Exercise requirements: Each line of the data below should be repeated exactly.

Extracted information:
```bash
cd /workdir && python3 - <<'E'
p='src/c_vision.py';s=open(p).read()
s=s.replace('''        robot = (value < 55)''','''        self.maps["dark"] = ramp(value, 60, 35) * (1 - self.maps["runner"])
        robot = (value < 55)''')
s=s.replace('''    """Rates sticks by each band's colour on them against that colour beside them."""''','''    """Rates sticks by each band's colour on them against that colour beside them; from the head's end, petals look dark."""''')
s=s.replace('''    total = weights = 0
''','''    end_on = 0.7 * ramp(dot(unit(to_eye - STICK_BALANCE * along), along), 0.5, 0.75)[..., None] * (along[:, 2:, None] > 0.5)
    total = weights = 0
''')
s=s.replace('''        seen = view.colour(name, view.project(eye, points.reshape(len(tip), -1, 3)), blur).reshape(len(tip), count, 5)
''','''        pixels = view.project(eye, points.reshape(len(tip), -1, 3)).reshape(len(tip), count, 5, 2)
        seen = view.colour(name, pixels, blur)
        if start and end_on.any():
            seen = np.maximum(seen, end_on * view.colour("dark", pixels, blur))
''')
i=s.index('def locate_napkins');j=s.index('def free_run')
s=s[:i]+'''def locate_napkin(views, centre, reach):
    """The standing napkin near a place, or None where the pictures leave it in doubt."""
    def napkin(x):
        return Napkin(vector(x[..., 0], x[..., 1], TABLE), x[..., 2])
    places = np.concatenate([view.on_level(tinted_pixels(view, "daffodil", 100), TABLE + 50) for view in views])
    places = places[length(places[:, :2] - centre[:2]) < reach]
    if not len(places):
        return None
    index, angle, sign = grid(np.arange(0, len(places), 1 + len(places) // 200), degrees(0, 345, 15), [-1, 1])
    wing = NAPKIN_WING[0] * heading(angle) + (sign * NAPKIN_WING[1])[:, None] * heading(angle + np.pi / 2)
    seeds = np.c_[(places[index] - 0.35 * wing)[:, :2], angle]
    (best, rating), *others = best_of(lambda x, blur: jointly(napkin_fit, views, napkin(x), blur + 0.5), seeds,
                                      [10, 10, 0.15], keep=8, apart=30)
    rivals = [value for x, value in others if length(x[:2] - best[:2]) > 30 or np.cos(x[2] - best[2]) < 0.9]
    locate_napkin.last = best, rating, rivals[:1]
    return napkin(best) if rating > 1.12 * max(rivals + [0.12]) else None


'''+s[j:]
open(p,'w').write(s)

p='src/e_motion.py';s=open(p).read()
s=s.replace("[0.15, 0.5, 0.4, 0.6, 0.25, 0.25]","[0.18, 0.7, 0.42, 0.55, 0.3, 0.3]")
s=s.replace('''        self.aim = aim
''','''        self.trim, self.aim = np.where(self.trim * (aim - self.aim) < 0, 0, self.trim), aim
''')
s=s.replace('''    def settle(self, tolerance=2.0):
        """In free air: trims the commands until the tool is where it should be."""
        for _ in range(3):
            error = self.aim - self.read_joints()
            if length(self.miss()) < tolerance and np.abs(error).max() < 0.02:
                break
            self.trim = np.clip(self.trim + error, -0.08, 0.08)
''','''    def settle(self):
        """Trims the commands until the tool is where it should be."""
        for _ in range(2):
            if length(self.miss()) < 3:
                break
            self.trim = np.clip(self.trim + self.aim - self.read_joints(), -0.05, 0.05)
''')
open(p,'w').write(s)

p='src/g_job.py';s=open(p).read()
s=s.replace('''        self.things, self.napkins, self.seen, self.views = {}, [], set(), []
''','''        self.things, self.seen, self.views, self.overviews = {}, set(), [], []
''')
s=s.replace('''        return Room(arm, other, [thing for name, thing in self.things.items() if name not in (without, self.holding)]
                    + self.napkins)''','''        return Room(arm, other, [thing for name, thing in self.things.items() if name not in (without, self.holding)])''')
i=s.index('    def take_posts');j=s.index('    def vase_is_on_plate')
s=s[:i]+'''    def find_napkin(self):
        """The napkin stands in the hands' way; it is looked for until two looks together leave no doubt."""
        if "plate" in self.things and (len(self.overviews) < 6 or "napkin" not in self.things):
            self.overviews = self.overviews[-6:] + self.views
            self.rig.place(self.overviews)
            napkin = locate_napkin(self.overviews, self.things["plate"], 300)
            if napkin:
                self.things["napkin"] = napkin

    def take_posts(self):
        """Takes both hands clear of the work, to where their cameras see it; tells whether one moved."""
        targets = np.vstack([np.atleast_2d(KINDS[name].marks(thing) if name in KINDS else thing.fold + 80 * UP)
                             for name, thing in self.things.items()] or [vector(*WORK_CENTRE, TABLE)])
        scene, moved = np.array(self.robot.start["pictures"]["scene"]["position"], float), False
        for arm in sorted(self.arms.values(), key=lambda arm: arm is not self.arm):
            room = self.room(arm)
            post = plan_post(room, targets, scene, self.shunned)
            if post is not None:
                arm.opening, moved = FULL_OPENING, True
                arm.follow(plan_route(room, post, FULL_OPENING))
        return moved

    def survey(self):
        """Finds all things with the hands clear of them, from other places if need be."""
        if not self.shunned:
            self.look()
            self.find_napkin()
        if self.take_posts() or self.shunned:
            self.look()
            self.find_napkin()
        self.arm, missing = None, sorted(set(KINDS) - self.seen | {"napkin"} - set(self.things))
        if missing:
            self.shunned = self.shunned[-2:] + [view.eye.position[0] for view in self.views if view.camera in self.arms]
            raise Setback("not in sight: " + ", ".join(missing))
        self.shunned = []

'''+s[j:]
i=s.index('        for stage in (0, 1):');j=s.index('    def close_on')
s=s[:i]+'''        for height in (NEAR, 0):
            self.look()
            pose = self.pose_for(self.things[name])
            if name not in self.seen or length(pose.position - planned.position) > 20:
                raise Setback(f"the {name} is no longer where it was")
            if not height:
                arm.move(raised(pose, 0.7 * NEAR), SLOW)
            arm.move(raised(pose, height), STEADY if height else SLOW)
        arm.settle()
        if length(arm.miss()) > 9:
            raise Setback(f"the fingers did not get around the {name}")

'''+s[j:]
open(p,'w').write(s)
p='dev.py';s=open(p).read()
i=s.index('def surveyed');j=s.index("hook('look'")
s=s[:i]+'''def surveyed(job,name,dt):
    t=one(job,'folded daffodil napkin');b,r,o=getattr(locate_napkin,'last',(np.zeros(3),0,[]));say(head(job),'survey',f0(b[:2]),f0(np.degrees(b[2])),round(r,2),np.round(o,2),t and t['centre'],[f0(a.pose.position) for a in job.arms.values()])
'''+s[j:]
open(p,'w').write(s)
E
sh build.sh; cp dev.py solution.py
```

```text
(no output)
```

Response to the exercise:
```bash
cd /workdir && python3 - <<'E'
p='src/c_vision.py';s=open(p).read()
s=s.replace('''        robot = (value < 55)''','''        self.maps["dark"] = ramp(value, 60, 35) * (1 - self.maps["runner"])
        robot = (value < 55)''')
s=s.replace('''    """Rates sticks by each band's colour on them against that colour beside them."""''','''    """Rates sticks by each band's colour on them against that colour beside them; from the head's end, petals look dark."""''')
s=s.replace('''    total = weights = 0
''','''    end_on = 0.7 * ramp(dot(unit(to_eye - STICK_BALANCE * along), along), 0.5, 0.75)[..., None] * (along[:, 2:, None] > 0.5)
    total = weights = 0
''')
s=s.replace('''        seen = view.colour(name, view.project(eye, points.reshape(len(tip), -1, 3)), blur).reshape(len(tip), count, 5)
''','''        pixels = view.project(eye, points.reshape(len(tip), -1, 3)).reshape(len(tip), count, 5, 2)
        seen = view.colour(name, pixels, blur)
        if start and end_on.any():
            seen = np.maximum(seen, end_on * view.colour("dark", pixels, blur))
''')
i=s.index('def locate_napkins');j=s.index('def free_run')
s=s[:i]+'''def locate_napkin(views, centre, reach):
    """The standing napkin near a place, or None where the pictures leave it in doubt."""
    def napkin(x):
        return Napkin(vector(x[..., 0], x[..., 1], TABLE), x[..., 2])
    places = np.concatenate([view.on_level(tinted_pixels(view, "daffodil", 100), TABLE + 50) for view in views])
    places = places[length(places[:, :2] - centre[:2]) < reach]
    if not len(places):
        return None
    index, angle, sign = grid(np.arange(0, len(places), 1 + len(places) // 200), degrees(0, 345, 15), [-1, 1])
    wing = NAPKIN_WING[0] * heading(angle) + (sign * NAPKIN_WING[1])[:, None] * heading(angle + np.pi / 2)
    seeds = np.c_[(places[index] - 0.35 * wing)[:, :2], angle]
    (best, rating), *others = best_of(lambda x, blur: jointly(napkin_fit, views, napkin(x), blur + 0.5), seeds,
                                      [10, 10, 0.15], keep=8, apart=30)
    rivals = [value for x, value in others if length(x[:2] - best[:2]) > 30 or np.cos(x[2] - best[2]) < 0.9]
    locate_napkin.last = best, rating, rivals[:1]
    return napkin(best) if rating > 1.12 * max(rivals + [0.12]) else None


'''+s[j:]
open(p,'w').write(s)

p='src/e_motion.py';s=open(p).read()
s=s.replace("[0.15, 0.5, 0.4, 0.6, 0.25, 0.25]","[0.18, 0.7, 0.42, 0.55, 0.3, 0.3]")
s=s.replace('''        self.aim = aim
''','''        self.trim, self.aim = np.where(self.trim * (aim - self.aim) < 0, 0, self.trim), aim
''')
s=s.replace('''    def settle(self, tolerance=2.0):
        """In free air: trims the commands until the tool is where it should be."""
        for _ in range(3):
            error = self.aim - self.read_joints()
            if length(self.miss()) < tolerance and np.abs(error).max() < 0.02:
                break
            self.trim = np.clip(self.trim + error, -0.08, 0.08)
''','''    def settle(self):
        """Trims the commands until the tool is where it should be."""
        for _ in range(2):
            if length(self.miss()) < 3:
                break
            self.trim = np.clip(self.trim + self.aim - self.read_joints(), -0.05, 0.05)
''')
open(p,'w').write(s)

p='src/g_job.py';s=open(p).read()
s=s.replace('''        self.things, self.napkins, self.seen, self.views = {}, [], set(), []
''','''        self.things, self.seen, self.views, self.overviews = {}, set(), [], []
''')
s=s.replace('''        return Room(arm, other, [thing for name, thing in self.things.items() if name not in (without, self.holding)]
                    + self.napkins)''','''        return Room(arm, other, [thing for name, thing in self.things.items() if name not in (without, self.holding)])''')
i=s.index('    def take_posts');j=s.index('    def vase_is_on_plate')
s=s[:i]+'''    def find_napkin(self):
        """The napkin stands in the hands' way; it is looked for until two looks together leave no doubt."""
        if "plate" in self.things and (len(self.overviews) < 6 or "napkin" not in self.things):
            self.overviews = self.overviews[-6:] + self.views
            self.rig.place(self.overviews)
            napkin = locate_napkin(self.overviews, self.things["plate"], 300)
            if napkin:
                self.things["napkin"] = napkin

    def take_posts(self):
        """Takes both hands clear of the work, to where their cameras see it; tells whether one moved."""
        targets = np.vstack([np.atleast_2d(KINDS[name].marks(thing) if name in KINDS else thing.fold + 80 * UP)
                             for name, thing in self.things.items()] or [vector(*WORK_CENTRE, TABLE)])
        scene, moved = np.array(self.robot.start["pictures"]["scene"]["position"], float), False
        for arm in sorted(self.arms.values(), key=lambda arm: arm is not self.arm):
            room = self.room(arm)
            post = plan_post(room, targets, scene, self.shunned)
            if post is not None:
                arm.opening, moved = FULL_OPENING, True
                arm.follow(plan_route(room, post, FULL_OPENING))
        return moved

    def survey(self):
        """Finds all things with the hands clear of them, from other places if need be."""
        if not self.shunned:
            self.look()
            self.find_napkin()
        if self.take_posts() or self.shunned:
            self.look()
            self.find_napkin()
        self.arm, missing = None, sorted(set(KINDS) - self.seen | {"napkin"} - set(self.things))
        if missing:
            self.shunned = self.shunned[-2:] + [view.eye.position[0] for view in self.views if view.camera in self.arms]
            raise Setback("not in sight: " + ", ".join(missing))
        self.shunned = []

'''+s[j:]
i=s.index('        for stage in (0, 1):');j=s.index('    def close_on')
s=s[:i]+'''        for height in (NEAR, 0):
            self.look()
            pose = self.pose_for(self.things[name])
            if name not in self.seen or length(pose.position - planned.position) > 20:
                raise Setback(f"the {name} is no longer where it was")
            if not height:
                arm.move(raised(pose, 0.7 * NEAR), SLOW)
            arm.move(raised(pose, height), STEADY if height else SLOW)
        arm.settle()
        if length(arm.miss()) > 9:
            raise Setback(f"the fingers did not get around the {name}")

'''+s[j:]
open(p,'w').write(s)
p='dev.py';s=open(p).read()
i=s.index('def surveyed');j=s.index("hook('look'")
s=s[:i]+'''def surveyed(job,name,dt):
    t=one(job,'folded daffodil napkin');b,r,o=getattr(locate_napkin,'last',(np.zeros(3),0,[]));say(head(job),'survey',f0(b[:2]),f0(np.degrees(b[2])),round(r,2),np.round(o,2),t and t['centre'],[f0(a.pose.position) for a in job.arms.values()])
'''+s[j:]
open(p,'w').write(s)
E
sh build.sh; cp dev.py solution.py
```

```text
(no output)
```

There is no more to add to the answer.